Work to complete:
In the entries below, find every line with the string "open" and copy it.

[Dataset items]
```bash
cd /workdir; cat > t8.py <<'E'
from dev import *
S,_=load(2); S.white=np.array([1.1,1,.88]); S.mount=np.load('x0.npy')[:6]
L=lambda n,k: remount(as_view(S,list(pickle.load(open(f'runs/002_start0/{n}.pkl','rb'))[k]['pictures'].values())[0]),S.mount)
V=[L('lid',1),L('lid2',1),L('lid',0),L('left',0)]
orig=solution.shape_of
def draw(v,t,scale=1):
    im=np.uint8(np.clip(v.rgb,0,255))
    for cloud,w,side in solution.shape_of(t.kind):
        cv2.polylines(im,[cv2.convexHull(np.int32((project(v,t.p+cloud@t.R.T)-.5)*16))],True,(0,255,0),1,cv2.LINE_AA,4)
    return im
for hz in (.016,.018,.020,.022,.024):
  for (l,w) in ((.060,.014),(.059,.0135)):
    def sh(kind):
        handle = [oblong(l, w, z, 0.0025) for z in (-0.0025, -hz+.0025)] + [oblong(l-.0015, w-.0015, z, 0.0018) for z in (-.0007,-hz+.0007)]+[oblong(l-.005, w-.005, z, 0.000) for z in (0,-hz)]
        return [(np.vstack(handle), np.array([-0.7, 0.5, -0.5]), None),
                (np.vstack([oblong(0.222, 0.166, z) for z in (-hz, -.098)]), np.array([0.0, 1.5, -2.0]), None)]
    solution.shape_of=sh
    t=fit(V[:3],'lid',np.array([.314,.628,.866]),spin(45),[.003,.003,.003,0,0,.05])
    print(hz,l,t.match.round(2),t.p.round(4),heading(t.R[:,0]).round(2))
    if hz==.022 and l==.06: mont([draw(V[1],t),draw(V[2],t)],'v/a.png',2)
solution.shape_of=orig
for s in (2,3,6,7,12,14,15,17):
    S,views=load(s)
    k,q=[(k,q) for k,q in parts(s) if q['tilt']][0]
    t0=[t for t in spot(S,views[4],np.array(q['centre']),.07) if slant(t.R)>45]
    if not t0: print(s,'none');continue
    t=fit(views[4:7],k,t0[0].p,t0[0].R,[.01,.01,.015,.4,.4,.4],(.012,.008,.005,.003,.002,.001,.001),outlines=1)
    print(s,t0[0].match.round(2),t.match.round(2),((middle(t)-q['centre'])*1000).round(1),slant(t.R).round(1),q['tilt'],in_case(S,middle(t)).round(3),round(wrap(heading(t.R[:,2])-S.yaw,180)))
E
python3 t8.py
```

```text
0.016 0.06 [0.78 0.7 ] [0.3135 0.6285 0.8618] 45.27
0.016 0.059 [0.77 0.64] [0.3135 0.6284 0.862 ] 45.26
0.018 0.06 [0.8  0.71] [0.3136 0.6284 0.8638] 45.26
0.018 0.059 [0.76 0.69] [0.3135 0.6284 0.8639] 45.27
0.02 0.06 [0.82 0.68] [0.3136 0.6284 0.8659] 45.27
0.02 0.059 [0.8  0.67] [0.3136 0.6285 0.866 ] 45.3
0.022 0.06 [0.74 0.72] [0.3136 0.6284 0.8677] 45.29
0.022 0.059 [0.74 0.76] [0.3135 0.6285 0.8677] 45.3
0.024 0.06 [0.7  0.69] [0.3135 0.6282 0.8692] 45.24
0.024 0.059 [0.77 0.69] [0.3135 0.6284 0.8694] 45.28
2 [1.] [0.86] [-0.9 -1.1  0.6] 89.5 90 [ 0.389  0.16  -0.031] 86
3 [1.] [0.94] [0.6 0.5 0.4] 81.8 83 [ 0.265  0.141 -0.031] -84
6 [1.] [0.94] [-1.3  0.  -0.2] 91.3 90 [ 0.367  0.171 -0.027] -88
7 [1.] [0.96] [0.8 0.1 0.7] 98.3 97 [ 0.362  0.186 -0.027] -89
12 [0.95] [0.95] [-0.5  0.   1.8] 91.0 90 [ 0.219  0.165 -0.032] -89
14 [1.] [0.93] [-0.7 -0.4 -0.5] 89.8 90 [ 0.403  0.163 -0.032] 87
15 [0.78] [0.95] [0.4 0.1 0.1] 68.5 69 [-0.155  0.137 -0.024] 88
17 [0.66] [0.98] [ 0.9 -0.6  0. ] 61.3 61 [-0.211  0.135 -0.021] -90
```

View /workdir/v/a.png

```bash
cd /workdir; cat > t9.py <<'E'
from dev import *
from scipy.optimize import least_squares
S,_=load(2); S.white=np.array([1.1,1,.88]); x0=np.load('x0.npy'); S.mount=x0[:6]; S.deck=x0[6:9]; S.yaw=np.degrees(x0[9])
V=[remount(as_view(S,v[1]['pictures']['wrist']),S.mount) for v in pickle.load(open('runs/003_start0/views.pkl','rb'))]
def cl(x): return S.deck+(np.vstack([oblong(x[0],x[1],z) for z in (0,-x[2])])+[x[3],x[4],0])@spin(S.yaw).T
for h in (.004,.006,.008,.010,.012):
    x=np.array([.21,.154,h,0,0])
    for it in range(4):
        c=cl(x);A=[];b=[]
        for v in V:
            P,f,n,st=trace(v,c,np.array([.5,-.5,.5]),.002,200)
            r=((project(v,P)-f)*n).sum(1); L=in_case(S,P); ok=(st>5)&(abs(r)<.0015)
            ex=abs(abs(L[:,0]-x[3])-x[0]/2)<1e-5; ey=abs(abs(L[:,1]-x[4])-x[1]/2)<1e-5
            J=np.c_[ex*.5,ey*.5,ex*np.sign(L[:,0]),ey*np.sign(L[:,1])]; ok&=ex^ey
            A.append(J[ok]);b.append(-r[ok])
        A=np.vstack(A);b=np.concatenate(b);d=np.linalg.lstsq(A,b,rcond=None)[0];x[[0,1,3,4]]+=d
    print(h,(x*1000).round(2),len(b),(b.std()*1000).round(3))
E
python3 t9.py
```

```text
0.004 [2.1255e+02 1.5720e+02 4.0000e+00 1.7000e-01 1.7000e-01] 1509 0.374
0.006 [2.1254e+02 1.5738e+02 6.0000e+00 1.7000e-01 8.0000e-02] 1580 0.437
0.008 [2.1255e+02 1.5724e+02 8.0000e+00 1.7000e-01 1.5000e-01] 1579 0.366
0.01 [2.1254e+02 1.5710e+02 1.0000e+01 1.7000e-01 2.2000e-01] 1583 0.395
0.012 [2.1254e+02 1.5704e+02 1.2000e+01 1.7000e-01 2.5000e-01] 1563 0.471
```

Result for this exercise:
L=lambda n,k: remount(as_view(S,list(pickle.load(open(f'runs/002_start0/{n}.pkl','rb'))[k]['pictures'].values())[0]),S.mount)
V=[remount(as_view(S,v[1]['pictures']['wrist']),S.mount) for v in pickle.load(open('runs/003_start0/views.pkl','rb'))]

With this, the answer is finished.